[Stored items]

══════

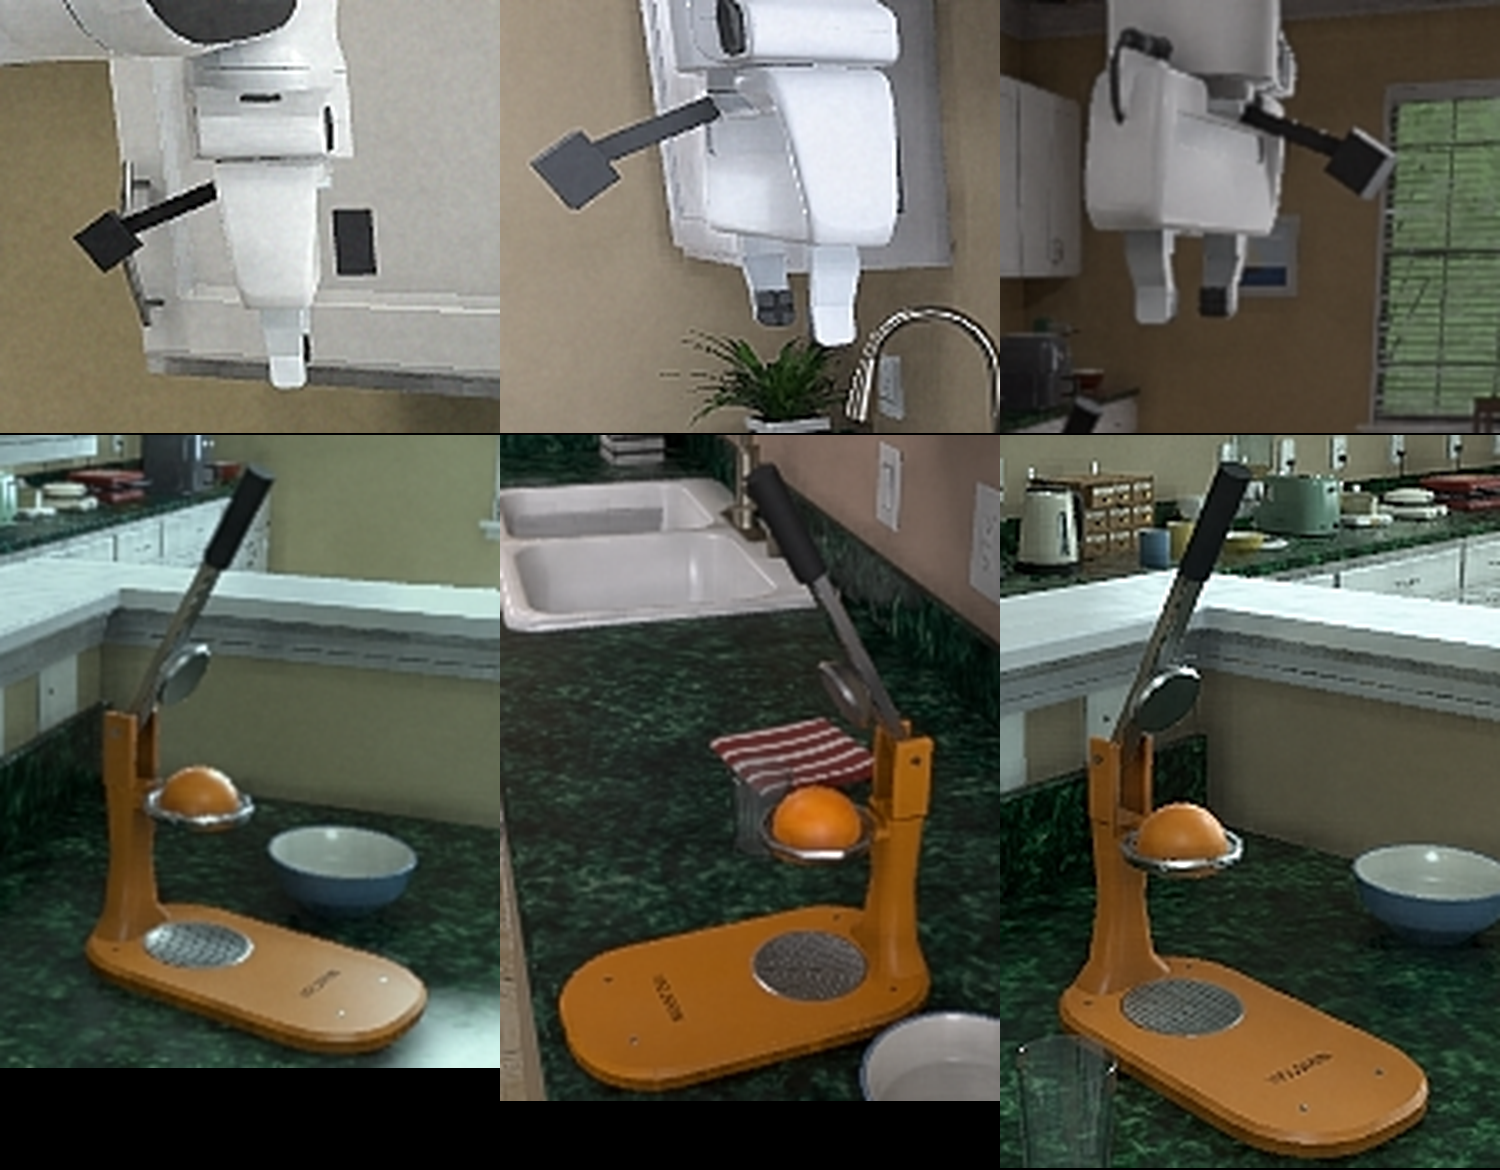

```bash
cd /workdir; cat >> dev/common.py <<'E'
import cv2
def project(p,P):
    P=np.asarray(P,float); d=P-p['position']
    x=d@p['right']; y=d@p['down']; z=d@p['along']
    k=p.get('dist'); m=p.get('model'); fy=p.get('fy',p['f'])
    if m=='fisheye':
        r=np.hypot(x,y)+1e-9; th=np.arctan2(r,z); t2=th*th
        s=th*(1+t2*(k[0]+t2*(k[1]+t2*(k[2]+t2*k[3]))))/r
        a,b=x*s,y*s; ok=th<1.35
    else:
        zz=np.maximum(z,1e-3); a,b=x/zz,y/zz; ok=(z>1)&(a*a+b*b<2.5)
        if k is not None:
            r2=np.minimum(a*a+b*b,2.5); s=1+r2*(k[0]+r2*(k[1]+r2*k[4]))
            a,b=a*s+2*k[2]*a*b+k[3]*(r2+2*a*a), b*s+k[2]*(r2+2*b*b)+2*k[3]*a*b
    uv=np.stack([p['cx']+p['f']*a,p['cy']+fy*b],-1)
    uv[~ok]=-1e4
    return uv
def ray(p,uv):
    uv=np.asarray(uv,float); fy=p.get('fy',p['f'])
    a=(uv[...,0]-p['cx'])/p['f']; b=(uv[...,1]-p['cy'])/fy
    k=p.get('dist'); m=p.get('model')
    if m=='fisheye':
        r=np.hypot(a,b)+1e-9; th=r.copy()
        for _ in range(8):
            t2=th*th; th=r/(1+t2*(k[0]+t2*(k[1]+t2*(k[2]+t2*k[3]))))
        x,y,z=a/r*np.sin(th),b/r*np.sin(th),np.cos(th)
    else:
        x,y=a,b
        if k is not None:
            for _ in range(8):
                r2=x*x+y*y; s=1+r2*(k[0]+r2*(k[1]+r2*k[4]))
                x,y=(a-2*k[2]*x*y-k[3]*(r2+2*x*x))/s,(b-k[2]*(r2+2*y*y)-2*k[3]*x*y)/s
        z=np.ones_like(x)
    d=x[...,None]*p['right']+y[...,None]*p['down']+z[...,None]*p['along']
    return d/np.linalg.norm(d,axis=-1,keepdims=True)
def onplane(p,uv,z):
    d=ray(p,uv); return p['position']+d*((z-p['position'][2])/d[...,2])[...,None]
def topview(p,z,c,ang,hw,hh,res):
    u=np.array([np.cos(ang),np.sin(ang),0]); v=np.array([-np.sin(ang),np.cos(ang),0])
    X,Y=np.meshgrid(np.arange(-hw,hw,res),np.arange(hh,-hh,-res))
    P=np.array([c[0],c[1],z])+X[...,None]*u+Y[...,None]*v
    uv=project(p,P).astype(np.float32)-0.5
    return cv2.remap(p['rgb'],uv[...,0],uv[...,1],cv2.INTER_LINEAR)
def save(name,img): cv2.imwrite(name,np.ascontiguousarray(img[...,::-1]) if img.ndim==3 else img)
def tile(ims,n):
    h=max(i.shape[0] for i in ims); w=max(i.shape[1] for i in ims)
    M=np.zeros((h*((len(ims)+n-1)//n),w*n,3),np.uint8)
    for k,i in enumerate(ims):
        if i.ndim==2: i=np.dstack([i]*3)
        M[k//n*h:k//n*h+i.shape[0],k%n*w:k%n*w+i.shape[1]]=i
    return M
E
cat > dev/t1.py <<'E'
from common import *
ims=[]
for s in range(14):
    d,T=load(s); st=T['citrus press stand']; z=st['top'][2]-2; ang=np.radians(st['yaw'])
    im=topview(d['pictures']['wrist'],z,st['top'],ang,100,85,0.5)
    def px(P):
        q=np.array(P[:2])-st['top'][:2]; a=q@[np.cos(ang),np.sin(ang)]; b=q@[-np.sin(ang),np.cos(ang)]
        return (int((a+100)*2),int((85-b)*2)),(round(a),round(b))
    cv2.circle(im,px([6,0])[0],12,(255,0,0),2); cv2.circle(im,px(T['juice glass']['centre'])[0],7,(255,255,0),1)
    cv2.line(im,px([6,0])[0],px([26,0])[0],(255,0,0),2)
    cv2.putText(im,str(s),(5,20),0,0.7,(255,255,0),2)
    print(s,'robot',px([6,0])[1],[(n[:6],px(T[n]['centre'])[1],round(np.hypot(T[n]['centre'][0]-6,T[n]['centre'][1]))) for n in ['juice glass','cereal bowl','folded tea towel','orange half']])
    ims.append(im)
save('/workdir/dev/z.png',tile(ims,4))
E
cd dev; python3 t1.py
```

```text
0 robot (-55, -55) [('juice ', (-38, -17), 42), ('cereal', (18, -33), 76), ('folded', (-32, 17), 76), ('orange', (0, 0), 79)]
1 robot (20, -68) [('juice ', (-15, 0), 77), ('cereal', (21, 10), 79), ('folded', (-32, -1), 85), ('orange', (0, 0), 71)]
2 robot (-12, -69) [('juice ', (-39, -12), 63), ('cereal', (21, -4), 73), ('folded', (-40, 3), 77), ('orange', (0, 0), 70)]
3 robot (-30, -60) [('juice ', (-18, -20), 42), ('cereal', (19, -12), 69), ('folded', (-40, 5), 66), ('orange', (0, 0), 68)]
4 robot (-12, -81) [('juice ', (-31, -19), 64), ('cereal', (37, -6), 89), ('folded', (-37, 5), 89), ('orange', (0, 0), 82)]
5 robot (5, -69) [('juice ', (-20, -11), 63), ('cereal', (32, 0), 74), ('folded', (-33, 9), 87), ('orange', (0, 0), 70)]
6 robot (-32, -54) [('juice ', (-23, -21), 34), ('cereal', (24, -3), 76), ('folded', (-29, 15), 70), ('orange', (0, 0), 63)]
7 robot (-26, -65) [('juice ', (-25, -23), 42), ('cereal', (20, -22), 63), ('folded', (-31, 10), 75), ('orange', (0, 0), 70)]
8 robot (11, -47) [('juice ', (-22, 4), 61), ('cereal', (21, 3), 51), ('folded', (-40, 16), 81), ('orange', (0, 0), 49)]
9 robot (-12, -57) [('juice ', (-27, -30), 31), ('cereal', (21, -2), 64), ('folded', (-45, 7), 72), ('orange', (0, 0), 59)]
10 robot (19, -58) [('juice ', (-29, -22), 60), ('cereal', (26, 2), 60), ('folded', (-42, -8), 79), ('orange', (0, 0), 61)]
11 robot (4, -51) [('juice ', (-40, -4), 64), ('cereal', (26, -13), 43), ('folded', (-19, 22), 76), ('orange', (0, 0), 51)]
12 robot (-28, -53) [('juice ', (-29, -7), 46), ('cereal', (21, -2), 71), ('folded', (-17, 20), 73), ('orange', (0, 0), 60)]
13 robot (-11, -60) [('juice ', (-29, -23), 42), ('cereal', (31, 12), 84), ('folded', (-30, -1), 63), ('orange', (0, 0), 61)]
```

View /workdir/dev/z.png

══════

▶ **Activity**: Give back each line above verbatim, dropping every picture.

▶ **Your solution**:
```bash
cd /workdir; cat >> dev/common.py <<'E'
import cv2
def project(p,P):
    P=np.asarray(P,float); d=P-p['position']
    x=d@p['right']; y=d@p['down']; z=d@p['along']
    k=p.get('dist'); m=p.get('model'); fy=p.get('fy',p['f'])
    if m=='fisheye':
        r=np.hypot(x,y)+1e-9; th=np.arctan2(r,z); t2=th*th
        s=th*(1+t2*(k[0]+t2*(k[1]+t2*(k[2]+t2*k[3]))))/r
        a,b=x*s,y*s; ok=th<1.35
    else:
        zz=np.maximum(z,1e-3); a,b=x/zz,y/zz; ok=(z>1)&(a*a+b*b<2.5)
        if k is not None:
            r2=np.minimum(a*a+b*b,2.5); s=1+r2*(k[0]+r2*(k[1]+r2*k[4]))
            a,b=a*s+2*k[2]*a*b+k[3]*(r2+2*a*a), b*s+k[2]*(r2+2*b*b)+2*k[3]*a*b
    uv=np.stack([p['cx']+p['f']*a,p['cy']+fy*b],-1)
    uv[~ok]=-1e4
    return uv
def ray(p,uv):
    uv=np.asarray(uv,float); fy=p.get('fy',p['f'])
    a=(uv[...,0]-p['cx'])/p['f']; b=(uv[...,1]-p['cy'])/fy
    k=p.get('dist'); m=p.get('model')
    if m=='fisheye':
        r=np.hypot(a,b)+1e-9; th=r.copy()
        for _ in range(8):
            t2=th*th; th=r/(1+t2*(k[0]+t2*(k[1]+t2*(k[2]+t2*k[3]))))
        x,y,z=a/r*np.sin(th),b/r*np.sin(th),np.cos(th)
    else:
        x,y=a,b
        if k is not None:
            for _ in range(8):
                r2=x*x+y*y; s=1+r2*(k[0]+r2*(k[1]+r2*k[4]))
                x,y=(a-2*k[2]*x*y-k[3]*(r2+2*x*x))/s,(b-k[2]*(r2+2*y*y)-2*k[3]*x*y)/s
        z=np.ones_like(x)
    d=x[...,None]*p['right']+y[...,None]*p['down']+z[...,None]*p['along']
    return d/np.linalg.norm(d,axis=-1,keepdims=True)
def onplane(p,uv,z):
    d=ray(p,uv); return p['position']+d*((z-p['position'][2])/d[...,2])[...,None]
def topview(p,z,c,ang,hw,hh,res):
    u=np.array([np.cos(ang),np.sin(ang),0]); v=np.array([-np.sin(ang),np.cos(ang),0])
    X,Y=np.meshgrid(np.arange(-hw,hw,res),np.arange(hh,-hh,-res))
    P=np.array([c[0],c[1],z])+X[...,None]*u+Y[...,None]*v
    uv=project(p,P).astype(np.float32)-0.5
    return cv2.remap(p['rgb'],uv[...,0],uv[...,1],cv2.INTER_LINEAR)
def save(name,img): cv2.imwrite(name,np.ascontiguousarray(img[...,::-1]) if img.ndim==3 else img)
def tile(ims,n):
    h=max(i.shape[0] for i in ims); w=max(i.shape[1] for i in ims)
    M=np.zeros((h*((len(ims)+n-1)//n),w*n,3),np.uint8)
    for k,i in enumerate(ims):
        if i.ndim==2: i=np.dstack([i]*3)
        M[k//n*h:k//n*h+i.shape[0],k%n*w:k%n*w+i.shape[1]]=i
    return M
E
cat > dev/t1.py <<'E'
from common import *
ims=[]
for s in range(14):
    d,T=load(s); st=T['citrus press stand']; z=st['top'][2]-2; ang=np.radians(st['yaw'])
    im=topview(d['pictures']['wrist'],z,st['top'],ang,100,85,0.5)
    def px(P):
        q=np.array(P[:2])-st['top'][:2]; a=q@[np.cos(ang),np.sin(ang)]; b=q@[-np.sin(ang),np.cos(ang)]
        return (int((a+100)*2),int((85-b)*2)),(round(a),round(b))
    cv2.circle(im,px([6,0])[0],12,(255,0,0),2); cv2.circle(im,px(T['juice glass']['centre'])[0],7,(255,255,0),1)
    cv2.line(im,px([6,0])[0],px([26,0])[0],(255,0,0),2)
    cv2.putText(im,str(s),(5,20),0,0.7,(255,255,0),2)
    print(s,'robot',px([6,0])[1],[(n[:6],px(T[n]['centre'])[1],round(np.hypot(T[n]['centre'][0]-6,T[n]['centre'][1]))) for n in ['juice glass','cereal bowl','folded tea towel','orange half']])
    ims.append(im)
save('/workdir/dev/z.png',tile(ims,4))
E
cd dev; python3 t1.py
```

```text
0 robot (-55, -55) [('juice ', (-38, -17), 42), ('cereal', (18, -33), 76), ('folded', (-32, 17), 76), ('orange', (0, 0), 79)]
1 robot (20, -68) [('juice ', (-15, 0), 77), ('cereal', (21, 10), 79), ('folded', (-32, -1), 85), ('orange', (0, 0), 71)]
2 robot (-12, -69) [('juice ', (-39, -12), 63), ('cereal', (21, -4), 73), ('folded', (-40, 3), 77), ('orange', (0, 0), 70)]
3 robot (-30, -60) [('juice ', (-18, -20), 42), ('cereal', (19, -12), 69), ('folded', (-40, 5), 66), ('orange', (0, 0), 68)]
4 robot (-12, -81) [('juice ', (-31, -19), 64), ('cereal', (37, -6), 89), ('folded', (-37, 5), 89), ('orange', (0, 0), 82)]
5 robot (5, -69) [('juice ', (-20, -11), 63), ('cereal', (32, 0), 74), ('folded', (-33, 9), 87), ('orange', (0, 0), 70)]
6 robot (-32, -54) [('juice ', (-23, -21), 34), ('cereal', (24, -3), 76), ('folded', (-29, 15), 70), ('orange', (0, 0), 63)]
7 robot (-26, -65) [('juice ', (-25, -23), 42), ('cereal', (20, -22), 63), ('folded', (-31, 10), 75), ('orange', (0, 0), 70)]
8 robot (11, -47) [('juice ', (-22, 4), 61), ('cereal', (21, 3), 51), ('folded', (-40, 16), 81), ('orange', (0, 0), 49)]
9 robot (-12, -57) [('juice ', (-27, -30), 31), ('cereal', (21, -2), 64), ('folded', (-45, 7), 72), ('orange', (0, 0), 59)]
10 robot (19, -58) [('juice ', (-29, -22), 60), ('cereal', (26, 2), 60), ('folded', (-42, -8), 79), ('orange', (0, 0), 61)]
11 robot (4, -51) [('juice ', (-40, -4), 64), ('cereal', (26, -13), 43), ('folded', (-19, 22), 76), ('orange', (0, 0), 51)]
12 robot (-28, -53) [('juice ', (-29, -7), 46), ('cereal', (21, -2), 71), ('folded', (-17, 20), 73), ('orange', (0, 0), 60)]
13 robot (-11, -60) [('juice ', (-29, -23), 42), ('cereal', (31, 12), 84), ('folded', (-30, -1), 63), ('orange', (0, 0), 61)]
```

View /workdir/dev/z.png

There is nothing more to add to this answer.